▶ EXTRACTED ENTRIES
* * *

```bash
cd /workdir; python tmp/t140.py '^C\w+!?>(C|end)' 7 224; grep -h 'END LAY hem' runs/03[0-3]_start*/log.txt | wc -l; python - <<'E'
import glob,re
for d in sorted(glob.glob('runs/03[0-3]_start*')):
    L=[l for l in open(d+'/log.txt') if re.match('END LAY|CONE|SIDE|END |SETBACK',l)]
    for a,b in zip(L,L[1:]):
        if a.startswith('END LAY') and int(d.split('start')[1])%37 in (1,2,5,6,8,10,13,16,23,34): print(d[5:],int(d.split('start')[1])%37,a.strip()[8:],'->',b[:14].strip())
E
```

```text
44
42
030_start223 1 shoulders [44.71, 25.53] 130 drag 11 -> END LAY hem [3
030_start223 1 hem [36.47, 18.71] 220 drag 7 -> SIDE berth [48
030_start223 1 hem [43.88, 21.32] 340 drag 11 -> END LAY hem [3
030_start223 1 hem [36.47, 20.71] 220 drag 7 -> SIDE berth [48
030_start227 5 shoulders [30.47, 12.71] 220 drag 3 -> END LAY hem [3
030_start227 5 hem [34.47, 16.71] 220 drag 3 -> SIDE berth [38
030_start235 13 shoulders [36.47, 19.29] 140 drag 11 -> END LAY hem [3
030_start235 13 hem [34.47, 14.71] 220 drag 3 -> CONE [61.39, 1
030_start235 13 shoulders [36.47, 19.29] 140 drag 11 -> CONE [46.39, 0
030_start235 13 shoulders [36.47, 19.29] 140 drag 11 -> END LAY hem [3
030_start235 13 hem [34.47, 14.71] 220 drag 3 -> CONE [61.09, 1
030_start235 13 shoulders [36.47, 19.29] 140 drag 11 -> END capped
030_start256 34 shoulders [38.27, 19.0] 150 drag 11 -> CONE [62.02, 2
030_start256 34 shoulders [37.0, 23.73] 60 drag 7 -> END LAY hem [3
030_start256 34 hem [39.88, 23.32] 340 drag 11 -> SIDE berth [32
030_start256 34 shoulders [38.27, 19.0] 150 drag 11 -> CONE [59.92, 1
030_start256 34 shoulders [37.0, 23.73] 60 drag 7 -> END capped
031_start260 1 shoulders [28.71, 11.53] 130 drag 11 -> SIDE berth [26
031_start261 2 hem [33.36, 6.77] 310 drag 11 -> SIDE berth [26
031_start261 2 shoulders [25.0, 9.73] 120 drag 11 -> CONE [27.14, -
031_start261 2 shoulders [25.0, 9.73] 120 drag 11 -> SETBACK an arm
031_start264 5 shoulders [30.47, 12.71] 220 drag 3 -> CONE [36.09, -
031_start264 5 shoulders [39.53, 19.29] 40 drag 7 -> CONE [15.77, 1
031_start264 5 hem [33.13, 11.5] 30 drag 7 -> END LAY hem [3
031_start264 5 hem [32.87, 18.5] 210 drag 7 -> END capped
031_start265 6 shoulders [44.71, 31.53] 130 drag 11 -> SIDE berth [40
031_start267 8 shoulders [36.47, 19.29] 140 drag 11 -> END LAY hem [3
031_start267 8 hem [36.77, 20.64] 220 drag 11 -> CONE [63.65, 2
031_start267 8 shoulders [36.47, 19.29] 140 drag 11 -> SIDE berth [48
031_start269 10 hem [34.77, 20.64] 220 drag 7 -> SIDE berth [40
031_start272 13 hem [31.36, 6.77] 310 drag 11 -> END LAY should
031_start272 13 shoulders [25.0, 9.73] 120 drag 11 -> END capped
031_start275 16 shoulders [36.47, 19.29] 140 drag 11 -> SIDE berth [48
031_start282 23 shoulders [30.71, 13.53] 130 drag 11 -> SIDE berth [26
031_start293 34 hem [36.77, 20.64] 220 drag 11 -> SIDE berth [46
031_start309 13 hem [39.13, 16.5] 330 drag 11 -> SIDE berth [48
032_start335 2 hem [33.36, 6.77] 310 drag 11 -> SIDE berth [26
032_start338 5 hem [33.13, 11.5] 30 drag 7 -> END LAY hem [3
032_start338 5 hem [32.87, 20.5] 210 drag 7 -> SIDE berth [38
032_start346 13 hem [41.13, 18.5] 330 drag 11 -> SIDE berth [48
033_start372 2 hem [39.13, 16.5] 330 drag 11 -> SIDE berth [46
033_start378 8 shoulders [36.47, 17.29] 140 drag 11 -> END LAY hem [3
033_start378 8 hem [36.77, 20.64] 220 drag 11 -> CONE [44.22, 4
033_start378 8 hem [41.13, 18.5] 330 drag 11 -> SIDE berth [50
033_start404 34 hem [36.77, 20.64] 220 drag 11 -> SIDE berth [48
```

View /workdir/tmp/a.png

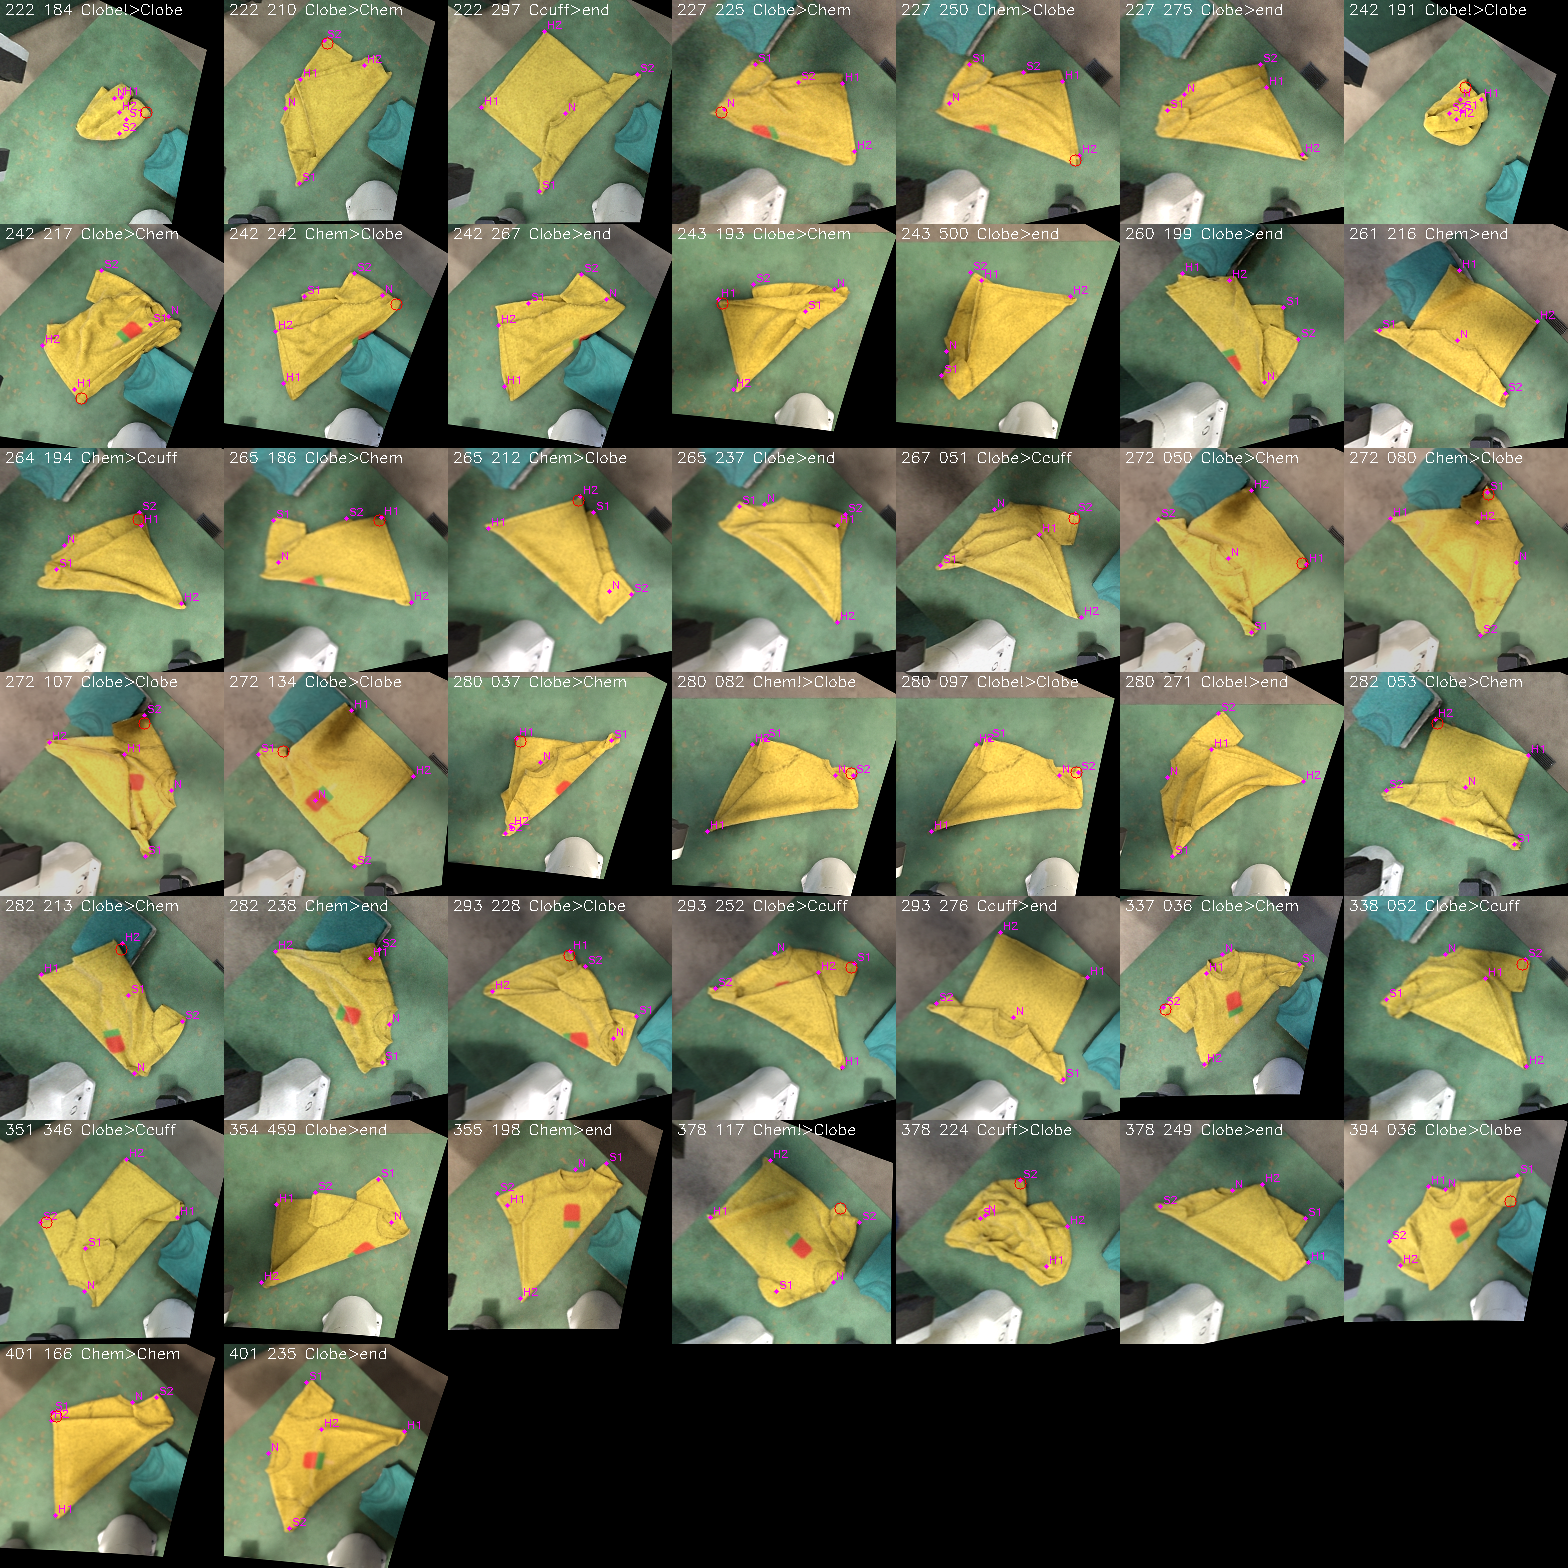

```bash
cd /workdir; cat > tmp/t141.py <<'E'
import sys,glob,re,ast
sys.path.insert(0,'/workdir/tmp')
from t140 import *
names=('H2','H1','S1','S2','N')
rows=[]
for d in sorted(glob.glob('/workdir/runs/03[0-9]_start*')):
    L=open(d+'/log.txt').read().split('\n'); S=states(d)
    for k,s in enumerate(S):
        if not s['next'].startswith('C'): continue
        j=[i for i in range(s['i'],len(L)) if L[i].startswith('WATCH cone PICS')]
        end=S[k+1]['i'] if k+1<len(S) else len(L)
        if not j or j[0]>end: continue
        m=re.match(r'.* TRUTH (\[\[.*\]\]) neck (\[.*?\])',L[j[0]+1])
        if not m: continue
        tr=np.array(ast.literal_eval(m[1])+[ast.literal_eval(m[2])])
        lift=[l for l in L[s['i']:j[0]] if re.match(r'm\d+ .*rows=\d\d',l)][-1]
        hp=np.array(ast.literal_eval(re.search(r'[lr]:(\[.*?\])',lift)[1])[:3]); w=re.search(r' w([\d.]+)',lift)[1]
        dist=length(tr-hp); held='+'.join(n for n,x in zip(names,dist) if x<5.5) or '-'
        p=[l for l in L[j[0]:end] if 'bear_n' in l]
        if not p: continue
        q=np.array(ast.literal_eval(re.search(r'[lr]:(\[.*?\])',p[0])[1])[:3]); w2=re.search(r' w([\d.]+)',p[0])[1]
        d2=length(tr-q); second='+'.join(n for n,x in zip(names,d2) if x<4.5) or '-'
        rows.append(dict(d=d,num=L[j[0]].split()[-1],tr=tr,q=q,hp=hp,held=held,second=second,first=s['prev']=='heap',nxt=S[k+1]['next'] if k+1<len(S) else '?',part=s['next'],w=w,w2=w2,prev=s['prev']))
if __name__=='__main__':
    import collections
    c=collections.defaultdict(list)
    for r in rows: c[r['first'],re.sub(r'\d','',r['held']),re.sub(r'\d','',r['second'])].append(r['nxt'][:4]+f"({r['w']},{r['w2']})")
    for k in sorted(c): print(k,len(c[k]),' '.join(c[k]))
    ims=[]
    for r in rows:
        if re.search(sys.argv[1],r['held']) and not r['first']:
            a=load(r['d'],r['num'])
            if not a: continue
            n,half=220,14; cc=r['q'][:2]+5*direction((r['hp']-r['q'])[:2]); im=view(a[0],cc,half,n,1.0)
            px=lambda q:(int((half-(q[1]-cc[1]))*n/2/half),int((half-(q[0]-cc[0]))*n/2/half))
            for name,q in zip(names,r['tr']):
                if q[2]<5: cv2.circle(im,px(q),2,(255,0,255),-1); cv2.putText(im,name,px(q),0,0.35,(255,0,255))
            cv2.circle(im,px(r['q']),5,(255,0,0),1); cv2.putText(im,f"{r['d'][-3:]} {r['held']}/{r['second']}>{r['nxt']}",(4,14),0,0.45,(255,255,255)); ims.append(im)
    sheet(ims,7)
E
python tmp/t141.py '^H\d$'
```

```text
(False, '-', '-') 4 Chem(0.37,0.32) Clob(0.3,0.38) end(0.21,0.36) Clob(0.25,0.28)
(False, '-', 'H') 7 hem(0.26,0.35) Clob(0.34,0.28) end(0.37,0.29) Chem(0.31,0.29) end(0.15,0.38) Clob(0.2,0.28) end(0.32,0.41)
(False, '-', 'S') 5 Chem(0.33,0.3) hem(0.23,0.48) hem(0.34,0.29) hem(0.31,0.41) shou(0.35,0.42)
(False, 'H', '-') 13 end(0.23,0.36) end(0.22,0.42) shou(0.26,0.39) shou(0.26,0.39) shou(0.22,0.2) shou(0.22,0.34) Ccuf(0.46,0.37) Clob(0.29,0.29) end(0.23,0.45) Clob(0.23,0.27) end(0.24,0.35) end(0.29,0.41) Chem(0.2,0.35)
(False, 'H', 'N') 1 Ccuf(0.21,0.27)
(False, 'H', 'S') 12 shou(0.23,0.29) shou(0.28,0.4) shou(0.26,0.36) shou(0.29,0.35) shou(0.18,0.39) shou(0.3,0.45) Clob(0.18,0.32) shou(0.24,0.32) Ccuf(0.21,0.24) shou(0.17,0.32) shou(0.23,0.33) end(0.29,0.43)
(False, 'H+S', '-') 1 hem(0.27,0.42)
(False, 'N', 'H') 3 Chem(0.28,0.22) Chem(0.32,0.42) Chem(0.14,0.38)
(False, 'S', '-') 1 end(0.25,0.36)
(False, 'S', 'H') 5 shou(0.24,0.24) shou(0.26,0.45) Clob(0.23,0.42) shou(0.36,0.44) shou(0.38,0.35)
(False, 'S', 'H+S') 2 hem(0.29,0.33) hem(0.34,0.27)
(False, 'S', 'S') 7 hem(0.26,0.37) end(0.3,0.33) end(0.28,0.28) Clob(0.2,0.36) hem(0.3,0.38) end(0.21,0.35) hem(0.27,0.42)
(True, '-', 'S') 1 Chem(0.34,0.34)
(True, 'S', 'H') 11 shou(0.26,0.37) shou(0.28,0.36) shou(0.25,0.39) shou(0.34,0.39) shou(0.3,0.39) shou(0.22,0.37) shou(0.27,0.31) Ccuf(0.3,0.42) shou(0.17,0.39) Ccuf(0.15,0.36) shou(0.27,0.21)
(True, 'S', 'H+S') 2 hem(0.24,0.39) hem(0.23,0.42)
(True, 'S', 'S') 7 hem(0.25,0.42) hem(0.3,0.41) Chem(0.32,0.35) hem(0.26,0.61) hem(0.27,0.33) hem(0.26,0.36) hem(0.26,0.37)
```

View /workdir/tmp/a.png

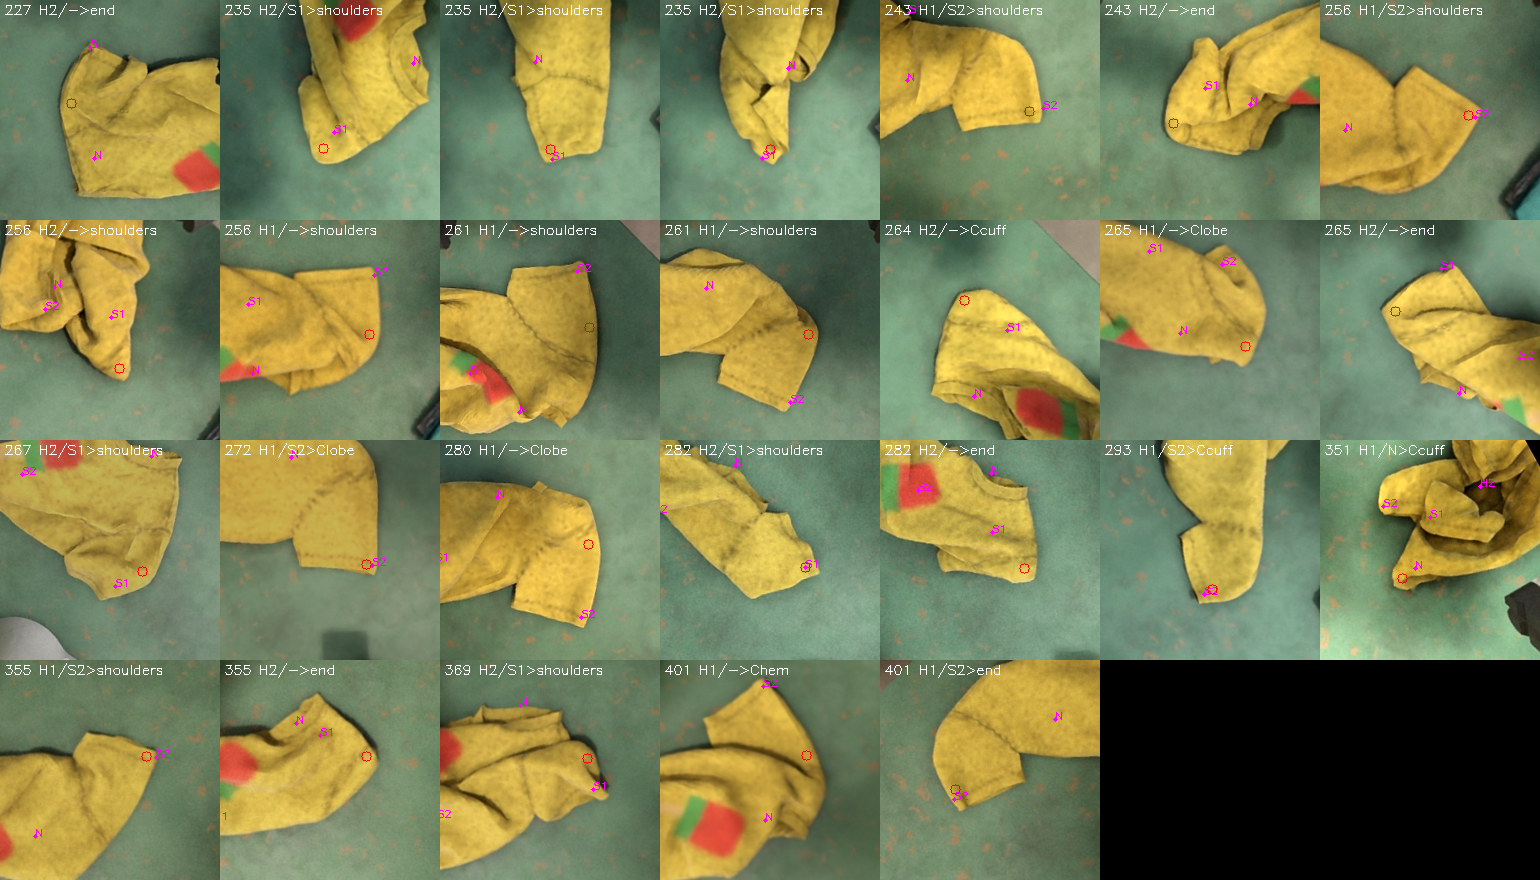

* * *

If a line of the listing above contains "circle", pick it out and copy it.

                if q[2]<5: cv2.circle(im,px(q),2,(255,0,255),-1); cv2.putText(im,name,px(q),0,0.35,(255,0,255))
            cv2.circle(im,px(r['q']),5,(255,0,0),1); cv2.putText(im,f"{r['d'][-3:]} {r['held']}/{r['second']}>{r['nxt']}",(4,14),0,0.45,(255,255,255)); ims.append(im)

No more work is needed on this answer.